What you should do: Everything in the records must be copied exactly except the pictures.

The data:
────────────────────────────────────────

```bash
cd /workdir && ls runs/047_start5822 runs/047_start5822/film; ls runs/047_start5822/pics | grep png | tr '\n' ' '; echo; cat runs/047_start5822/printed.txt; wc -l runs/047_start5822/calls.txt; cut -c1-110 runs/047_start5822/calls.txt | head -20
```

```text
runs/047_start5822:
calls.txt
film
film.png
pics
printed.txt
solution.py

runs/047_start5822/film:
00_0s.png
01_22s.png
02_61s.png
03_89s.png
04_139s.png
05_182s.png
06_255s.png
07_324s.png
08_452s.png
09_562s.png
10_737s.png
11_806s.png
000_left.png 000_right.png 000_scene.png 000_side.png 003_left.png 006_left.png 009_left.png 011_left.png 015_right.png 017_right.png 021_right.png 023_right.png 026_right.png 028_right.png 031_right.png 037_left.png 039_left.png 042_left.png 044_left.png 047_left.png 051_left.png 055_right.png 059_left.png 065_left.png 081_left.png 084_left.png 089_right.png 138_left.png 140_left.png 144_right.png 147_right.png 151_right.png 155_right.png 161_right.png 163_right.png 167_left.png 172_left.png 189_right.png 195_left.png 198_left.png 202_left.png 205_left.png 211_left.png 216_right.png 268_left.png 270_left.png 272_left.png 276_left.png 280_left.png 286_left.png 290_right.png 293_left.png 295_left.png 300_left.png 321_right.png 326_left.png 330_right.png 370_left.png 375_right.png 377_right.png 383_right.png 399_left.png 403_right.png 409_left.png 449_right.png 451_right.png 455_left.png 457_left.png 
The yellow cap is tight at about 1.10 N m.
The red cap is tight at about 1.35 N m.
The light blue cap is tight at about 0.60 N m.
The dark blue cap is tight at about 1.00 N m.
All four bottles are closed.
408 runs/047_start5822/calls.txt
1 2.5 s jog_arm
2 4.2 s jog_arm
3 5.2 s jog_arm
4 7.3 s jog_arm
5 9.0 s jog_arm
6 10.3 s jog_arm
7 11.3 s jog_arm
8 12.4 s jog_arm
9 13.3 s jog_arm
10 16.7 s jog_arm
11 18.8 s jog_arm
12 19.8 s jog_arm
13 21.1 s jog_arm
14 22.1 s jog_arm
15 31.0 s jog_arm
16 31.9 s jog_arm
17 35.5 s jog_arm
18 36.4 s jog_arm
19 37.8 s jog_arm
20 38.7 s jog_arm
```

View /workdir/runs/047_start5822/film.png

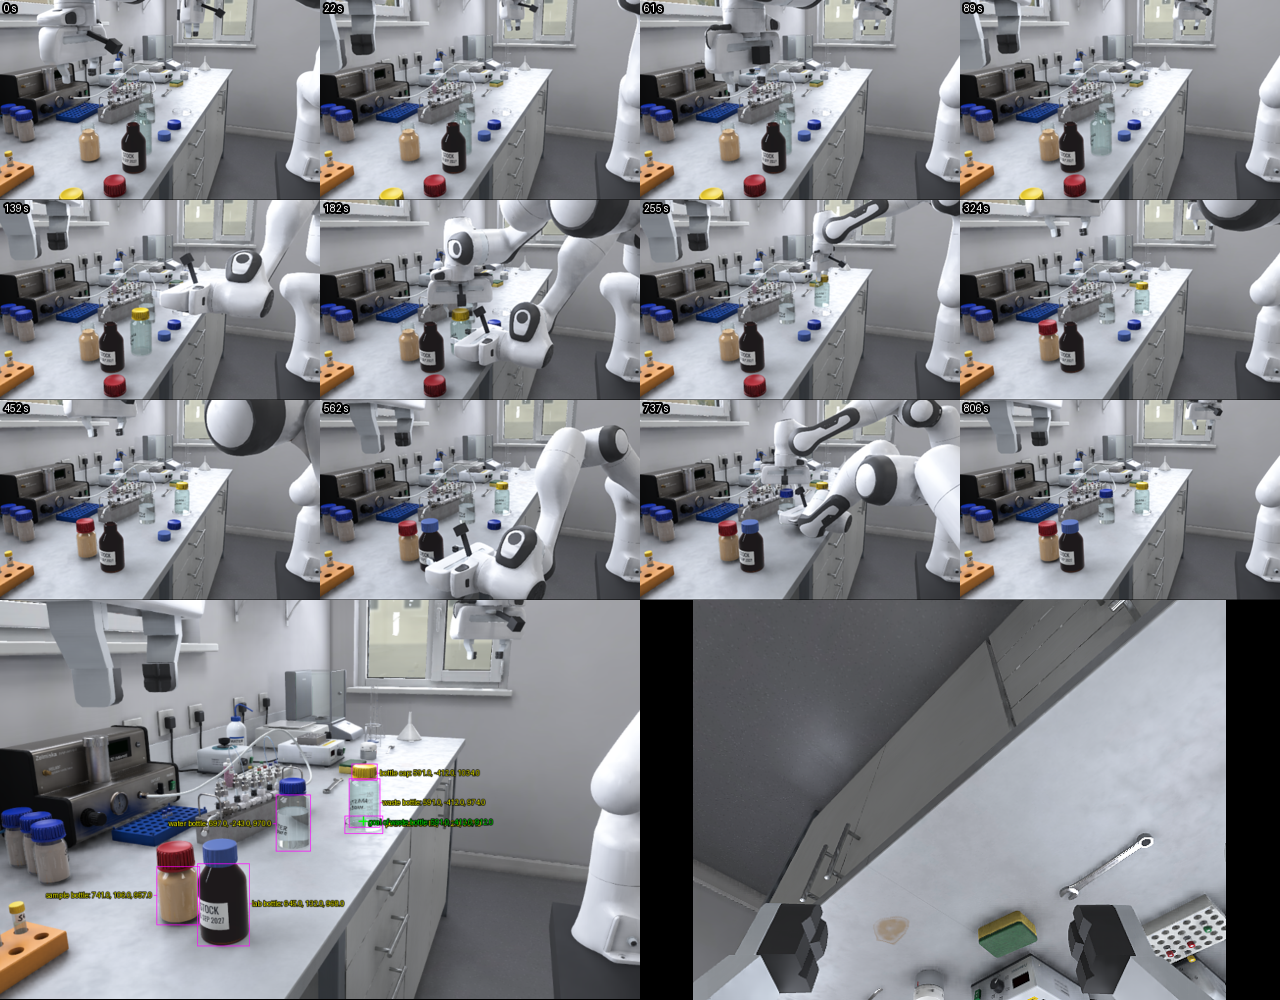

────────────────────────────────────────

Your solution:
```bash
cd /workdir && ls runs/047_start5822 runs/047_start5822/film; ls runs/047_start5822/pics | grep png | tr '\n' ' '; echo; cat runs/047_start5822/printed.txt; wc -l runs/047_start5822/calls.txt; cut -c1-110 runs/047_start5822/calls.txt | head -20
```

```text
runs/047_start5822:
calls.txt
film
film.png
pics
printed.txt
solution.py

runs/047_start5822/film:
00_0s.png
01_22s.png
02_61s.png
03_89s.png
04_139s.png
05_182s.png
06_255s.png
07_324s.png
08_452s.png
09_562s.png
10_737s.png
11_806s.png
000_left.png 000_right.png 000_scene.png 000_side.png 003_left.png 006_left.png 009_left.png 011_left.png 015_right.png 017_right.png 021_right.png 023_right.png 026_right.png 028_right.png 031_right.png 037_left.png 039_left.png 042_left.png 044_left.png 047_left.png 051_left.png 055_right.png 059_left.png 065_left.png 081_left.png 084_left.png 089_right.png 138_left.png 140_left.png 144_right.png 147_right.png 151_right.png 155_right.png 161_right.png 163_right.png 167_left.png 172_left.png 189_right.png 195_left.png 198_left.png 202_left.png 205_left.png 211_left.png 216_right.png 268_left.png 270_left.png 272_left.png 276_left.png 280_left.png 286_left.png 290_right.png 293_left.png 295_left.png 300_left.png 321_right.png 326_left.png 330_right.png 370_left.png 375_right.png 377_right.png 383_right.png 399_left.png 403_right.png 409_left.png 449_right.png 451_right.png 455_left.png 457_left.png 
The yellow cap is tight at about 1.10 N m.
The red cap is tight at about 1.35 N m.
The light blue cap is tight at about 0.60 N m.
The dark blue cap is tight at about 1.00 N m.
All four bottles are closed.
408 runs/047_start5822/calls.txt
1 2.5 s jog_arm
2 4.2 s jog_arm
3 5.2 s jog_arm
4 7.3 s jog_arm
5 9.0 s jog_arm
6 10.3 s jog_arm
7 11.3 s jog_arm
8 12.4 s jog_arm
9 13.3 s jog_arm
10 16.7 s jog_arm
11 18.8 s jog_arm
12 19.8 s jog_arm
13 21.1 s jog_arm
14 22.1 s jog_arm
15 31.0 s jog_arm
16 31.9 s jog_arm
17 35.5 s jog_arm
18 36.4 s jog_arm
19 37.8 s jog_arm
20 38.7 s jog_arm
```

View /workdir/runs/047_start5822/film.png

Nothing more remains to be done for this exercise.